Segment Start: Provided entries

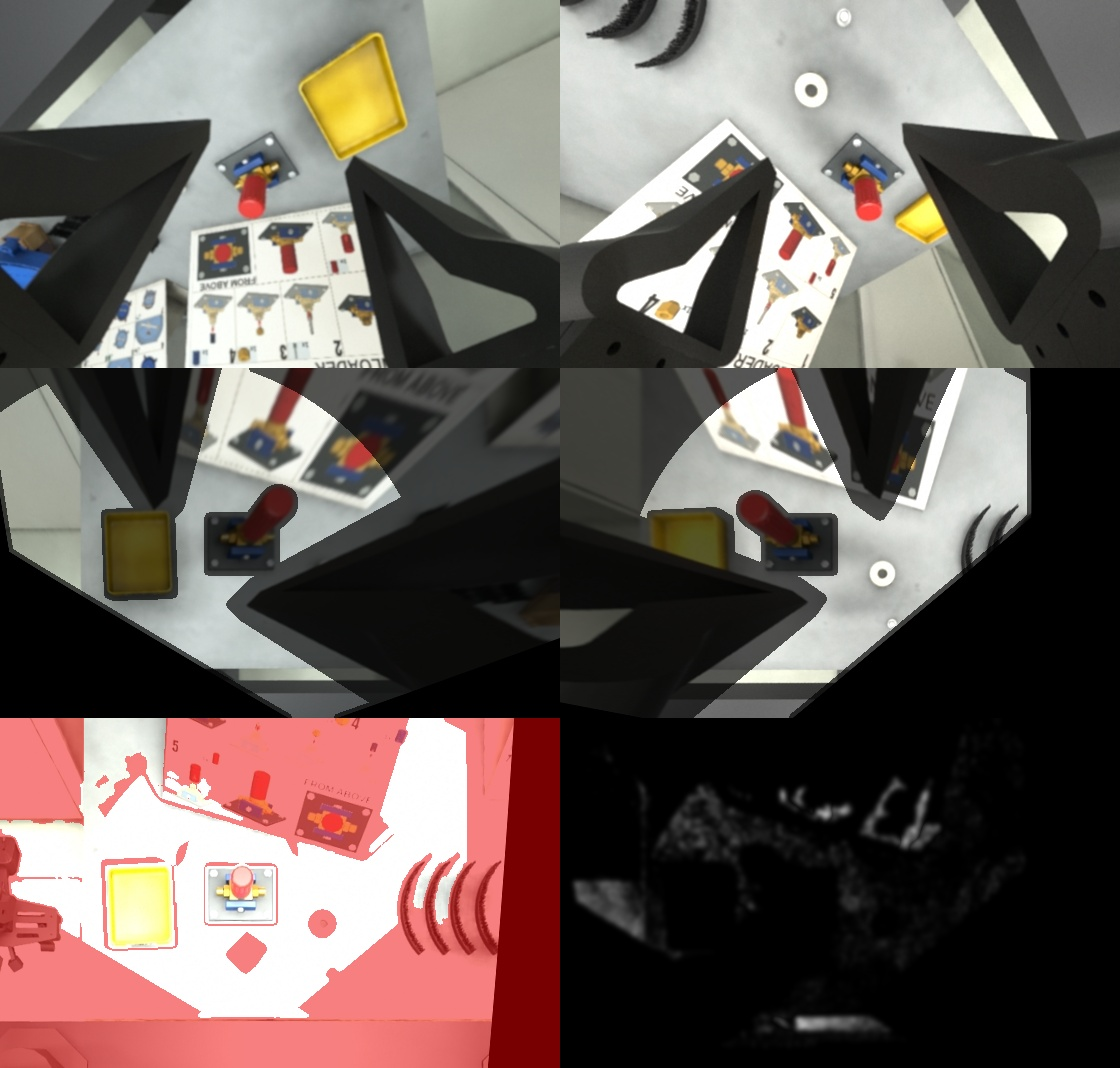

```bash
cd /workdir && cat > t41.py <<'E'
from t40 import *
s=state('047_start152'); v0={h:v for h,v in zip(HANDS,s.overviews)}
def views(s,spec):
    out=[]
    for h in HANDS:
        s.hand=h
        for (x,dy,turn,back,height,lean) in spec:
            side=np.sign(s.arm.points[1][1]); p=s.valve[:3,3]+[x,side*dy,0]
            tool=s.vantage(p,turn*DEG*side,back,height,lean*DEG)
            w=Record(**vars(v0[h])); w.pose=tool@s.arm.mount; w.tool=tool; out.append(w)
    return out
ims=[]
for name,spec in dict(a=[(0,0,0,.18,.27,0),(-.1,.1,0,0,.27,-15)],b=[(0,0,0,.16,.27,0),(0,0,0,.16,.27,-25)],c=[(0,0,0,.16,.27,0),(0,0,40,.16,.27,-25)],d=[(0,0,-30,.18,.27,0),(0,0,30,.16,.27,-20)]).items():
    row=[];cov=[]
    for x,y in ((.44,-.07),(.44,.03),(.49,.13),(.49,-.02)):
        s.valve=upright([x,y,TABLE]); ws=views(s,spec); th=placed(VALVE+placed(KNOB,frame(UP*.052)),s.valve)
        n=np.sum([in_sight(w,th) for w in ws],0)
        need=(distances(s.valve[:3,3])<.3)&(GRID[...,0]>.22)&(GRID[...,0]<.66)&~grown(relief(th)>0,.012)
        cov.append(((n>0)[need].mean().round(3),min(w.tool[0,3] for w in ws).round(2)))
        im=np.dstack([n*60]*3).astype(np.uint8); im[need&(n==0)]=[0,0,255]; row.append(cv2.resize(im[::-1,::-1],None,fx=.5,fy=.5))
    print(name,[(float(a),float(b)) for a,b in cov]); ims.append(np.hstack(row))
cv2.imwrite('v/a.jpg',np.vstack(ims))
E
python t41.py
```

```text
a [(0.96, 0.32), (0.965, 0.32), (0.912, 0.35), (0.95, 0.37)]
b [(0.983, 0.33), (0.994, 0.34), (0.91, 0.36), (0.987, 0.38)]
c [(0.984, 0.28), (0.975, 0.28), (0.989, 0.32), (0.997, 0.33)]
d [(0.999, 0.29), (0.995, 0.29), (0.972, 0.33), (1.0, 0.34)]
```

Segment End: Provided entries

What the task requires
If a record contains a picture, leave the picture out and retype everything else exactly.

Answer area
```bash
cd /workdir && cat > t41.py <<'E'
from t40 import *
s=state('047_start152'); v0={h:v for h,v in zip(HANDS,s.overviews)}
def views(s,spec):
    out=[]
    for h in HANDS:
        s.hand=h
        for (x,dy,turn,back,height,lean) in spec:
            side=np.sign(s.arm.points[1][1]); p=s.valve[:3,3]+[x,side*dy,0]
            tool=s.vantage(p,turn*DEG*side,back,height,lean*DEG)
            w=Record(**vars(v0[h])); w.pose=tool@s.arm.mount; w.tool=tool; out.append(w)
    return out
ims=[]
for name,spec in dict(a=[(0,0,0,.18,.27,0),(-.1,.1,0,0,.27,-15)],b=[(0,0,0,.16,.27,0),(0,0,0,.16,.27,-25)],c=[(0,0,0,.16,.27,0),(0,0,40,.16,.27,-25)],d=[(0,0,-30,.18,.27,0),(0,0,30,.16,.27,-20)]).items():
    row=[];cov=[]
    for x,y in ((.44,-.07),(.44,.03),(.49,.13),(.49,-.02)):
        s.valve=upright([x,y,TABLE]); ws=views(s,spec); th=placed(VALVE+placed(KNOB,frame(UP*.052)),s.valve)
        n=np.sum([in_sight(w,th) for w in ws],0)
        need=(distances(s.valve[:3,3])<.3)&(GRID[...,0]>.22)&(GRID[...,0]<.66)&~grown(relief(th)>0,.012)
        cov.append(((n>0)[need].mean().round(3),min(w.tool[0,3] for w in ws).round(2)))
        im=np.dstack([n*60]*3).astype(np.uint8); im[need&(n==0)]=[0,0,255]; row.append(cv2.resize(im[::-1,::-1],None,fx=.5,fy=.5))
    print(name,[(float(a),float(b)) for a,b in cov]); ims.append(np.hstack(row))
cv2.imwrite('v/a.jpg',np.vstack(ims))
E
python t41.py
```

```text
a [(0.96, 0.32), (0.965, 0.32), (0.912, 0.35), (0.95, 0.37)]
b [(0.983, 0.33), (0.994, 0.34), (0.91, 0.36), (0.987, 0.38)]
c [(0.984, 0.28), (0.975, 0.28), (0.989, 0.32), (0.997, 0.33)]
d [(0.999, 0.29), (0.995, 0.29), (0.972, 0.33), (1.0, 0.34)]
```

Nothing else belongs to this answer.